The currently available, detailed properties (e.g., isotopic ratios) of solar system
planets may provide guides for constructing better approaches of exoplanet
characterization. With this motivation, we explore how the measured values of the
deuterium-to-hydrogen (D/H) ratio of Uranus and Neptune can constrain their formation
mechanisms. Under the assumption of in-situ formation, we investigate three solid
accretion modes; a dominant accretion mode switches from pebble accretion to
drag-enhanced three-body accretion and to canonical planetesimal accretion, as the solid
radius increases. We consider a wide radius range of solids that are accreted onto
(proto)Neptune-mass planets and compute the resulting accretion rates as a function of
both the solid size and the solid surface density. We find that for small-sized solids,
the rate becomes high enough to halt concurrent gas accretion, if all the solids have
the same size. For large-sized solids, the solid surface density needs to be enhanced to
accrete enough amounts of solids within the gas disk lifetime.
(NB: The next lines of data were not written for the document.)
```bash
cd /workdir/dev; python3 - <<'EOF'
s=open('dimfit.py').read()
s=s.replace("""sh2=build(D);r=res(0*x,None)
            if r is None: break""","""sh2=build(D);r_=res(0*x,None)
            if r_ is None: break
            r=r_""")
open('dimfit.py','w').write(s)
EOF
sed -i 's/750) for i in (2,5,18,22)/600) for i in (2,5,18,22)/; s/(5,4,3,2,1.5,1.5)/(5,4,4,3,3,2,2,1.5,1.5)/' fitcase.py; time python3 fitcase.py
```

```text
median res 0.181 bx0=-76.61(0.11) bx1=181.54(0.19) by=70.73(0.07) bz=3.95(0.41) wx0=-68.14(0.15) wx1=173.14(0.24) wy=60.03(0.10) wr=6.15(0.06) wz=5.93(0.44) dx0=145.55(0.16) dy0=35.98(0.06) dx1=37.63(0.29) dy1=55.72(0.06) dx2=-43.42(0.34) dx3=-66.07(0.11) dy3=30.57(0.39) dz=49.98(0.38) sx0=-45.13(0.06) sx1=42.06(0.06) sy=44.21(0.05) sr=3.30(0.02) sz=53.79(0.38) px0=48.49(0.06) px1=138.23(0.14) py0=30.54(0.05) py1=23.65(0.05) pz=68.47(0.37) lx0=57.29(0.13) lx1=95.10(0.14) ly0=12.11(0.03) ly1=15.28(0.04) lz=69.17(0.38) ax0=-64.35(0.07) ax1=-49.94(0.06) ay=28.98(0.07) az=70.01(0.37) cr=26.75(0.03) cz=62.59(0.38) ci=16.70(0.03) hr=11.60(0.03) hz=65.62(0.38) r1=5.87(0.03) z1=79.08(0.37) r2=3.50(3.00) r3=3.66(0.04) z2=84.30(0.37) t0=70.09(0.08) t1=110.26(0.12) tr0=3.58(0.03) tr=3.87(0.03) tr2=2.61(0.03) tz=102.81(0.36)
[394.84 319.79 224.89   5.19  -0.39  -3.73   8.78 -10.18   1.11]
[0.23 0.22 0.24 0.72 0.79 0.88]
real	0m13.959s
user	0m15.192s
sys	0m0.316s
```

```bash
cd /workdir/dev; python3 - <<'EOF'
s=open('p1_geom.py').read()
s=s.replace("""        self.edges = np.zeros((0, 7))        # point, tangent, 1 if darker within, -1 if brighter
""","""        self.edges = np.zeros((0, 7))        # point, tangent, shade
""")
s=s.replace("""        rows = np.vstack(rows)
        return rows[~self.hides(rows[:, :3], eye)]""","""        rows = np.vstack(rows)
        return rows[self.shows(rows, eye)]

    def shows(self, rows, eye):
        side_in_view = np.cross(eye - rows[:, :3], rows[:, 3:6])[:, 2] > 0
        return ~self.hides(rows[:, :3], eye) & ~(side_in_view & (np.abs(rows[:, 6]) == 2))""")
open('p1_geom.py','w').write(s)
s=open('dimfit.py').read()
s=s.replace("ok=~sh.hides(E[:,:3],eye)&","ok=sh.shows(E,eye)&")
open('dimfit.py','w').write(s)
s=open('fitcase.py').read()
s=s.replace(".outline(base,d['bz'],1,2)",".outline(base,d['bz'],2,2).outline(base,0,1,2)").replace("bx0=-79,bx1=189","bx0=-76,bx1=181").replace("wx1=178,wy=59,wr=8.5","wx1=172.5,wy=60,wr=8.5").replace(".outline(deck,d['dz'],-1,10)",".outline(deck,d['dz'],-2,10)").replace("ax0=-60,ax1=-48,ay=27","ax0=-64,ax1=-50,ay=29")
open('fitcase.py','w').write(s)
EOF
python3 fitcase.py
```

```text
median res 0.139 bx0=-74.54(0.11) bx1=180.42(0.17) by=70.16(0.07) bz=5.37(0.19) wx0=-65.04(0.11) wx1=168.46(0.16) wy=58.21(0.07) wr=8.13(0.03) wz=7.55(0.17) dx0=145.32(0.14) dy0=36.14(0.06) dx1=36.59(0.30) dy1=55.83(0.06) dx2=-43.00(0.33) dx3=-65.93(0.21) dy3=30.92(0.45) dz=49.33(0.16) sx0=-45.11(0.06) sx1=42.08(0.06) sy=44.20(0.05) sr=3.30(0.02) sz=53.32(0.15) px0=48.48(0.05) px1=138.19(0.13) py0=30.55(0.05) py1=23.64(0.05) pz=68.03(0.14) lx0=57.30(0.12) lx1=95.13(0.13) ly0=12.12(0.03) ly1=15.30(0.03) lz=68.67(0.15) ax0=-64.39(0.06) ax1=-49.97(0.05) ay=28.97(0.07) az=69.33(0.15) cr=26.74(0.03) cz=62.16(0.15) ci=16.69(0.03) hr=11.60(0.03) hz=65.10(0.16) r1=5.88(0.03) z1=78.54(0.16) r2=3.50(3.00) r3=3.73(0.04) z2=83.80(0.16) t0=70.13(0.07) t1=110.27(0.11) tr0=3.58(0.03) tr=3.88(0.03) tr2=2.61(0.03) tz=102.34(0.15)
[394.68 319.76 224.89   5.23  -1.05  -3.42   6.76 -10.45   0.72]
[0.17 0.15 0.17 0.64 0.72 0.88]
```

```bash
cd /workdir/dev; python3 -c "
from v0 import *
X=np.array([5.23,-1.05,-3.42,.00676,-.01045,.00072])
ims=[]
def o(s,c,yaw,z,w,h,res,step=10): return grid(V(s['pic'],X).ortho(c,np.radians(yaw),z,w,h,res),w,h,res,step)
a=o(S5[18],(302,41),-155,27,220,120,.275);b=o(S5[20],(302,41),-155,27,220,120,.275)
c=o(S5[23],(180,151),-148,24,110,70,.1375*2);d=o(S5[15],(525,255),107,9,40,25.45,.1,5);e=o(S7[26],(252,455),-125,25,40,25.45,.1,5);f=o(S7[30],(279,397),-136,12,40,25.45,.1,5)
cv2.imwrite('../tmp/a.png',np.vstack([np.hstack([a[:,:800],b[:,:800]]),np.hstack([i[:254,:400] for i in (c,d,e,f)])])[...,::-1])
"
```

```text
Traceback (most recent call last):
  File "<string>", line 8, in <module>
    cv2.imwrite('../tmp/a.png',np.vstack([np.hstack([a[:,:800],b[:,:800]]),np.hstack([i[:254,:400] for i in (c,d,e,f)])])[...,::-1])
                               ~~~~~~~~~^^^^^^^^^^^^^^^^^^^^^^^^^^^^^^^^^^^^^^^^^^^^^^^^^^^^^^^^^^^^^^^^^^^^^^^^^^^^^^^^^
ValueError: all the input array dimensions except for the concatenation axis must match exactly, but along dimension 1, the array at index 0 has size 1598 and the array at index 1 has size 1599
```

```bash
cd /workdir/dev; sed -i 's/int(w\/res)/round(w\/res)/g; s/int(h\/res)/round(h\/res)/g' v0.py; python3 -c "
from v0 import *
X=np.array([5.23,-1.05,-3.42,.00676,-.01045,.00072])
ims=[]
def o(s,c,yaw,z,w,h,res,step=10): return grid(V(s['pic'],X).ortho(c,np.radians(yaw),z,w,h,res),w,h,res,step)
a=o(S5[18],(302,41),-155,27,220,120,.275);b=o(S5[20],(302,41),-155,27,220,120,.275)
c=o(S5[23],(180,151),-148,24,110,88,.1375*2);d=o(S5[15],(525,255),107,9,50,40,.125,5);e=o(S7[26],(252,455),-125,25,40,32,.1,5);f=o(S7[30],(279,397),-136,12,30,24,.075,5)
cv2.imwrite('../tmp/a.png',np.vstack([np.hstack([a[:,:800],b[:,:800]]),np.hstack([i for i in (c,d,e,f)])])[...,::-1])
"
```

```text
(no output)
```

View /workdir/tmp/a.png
We apply these accretion
modes to the formation of Uranus and Neptune and show that if the minimum-mass solar
nebula model is adopted, solids with radius of ~ 1 m to ~ 10 km should have contributed
mainly to their deuterium enrichment; a tighter constraint can be derived if the full
solid size distribution is determined. This work therefore demonstrates that the D/H
ratio can be used as a tracer of solid accretion onto Neptune-mass planets. Similar
efforts can be made for other atomic elements that serve as metallicity indicators.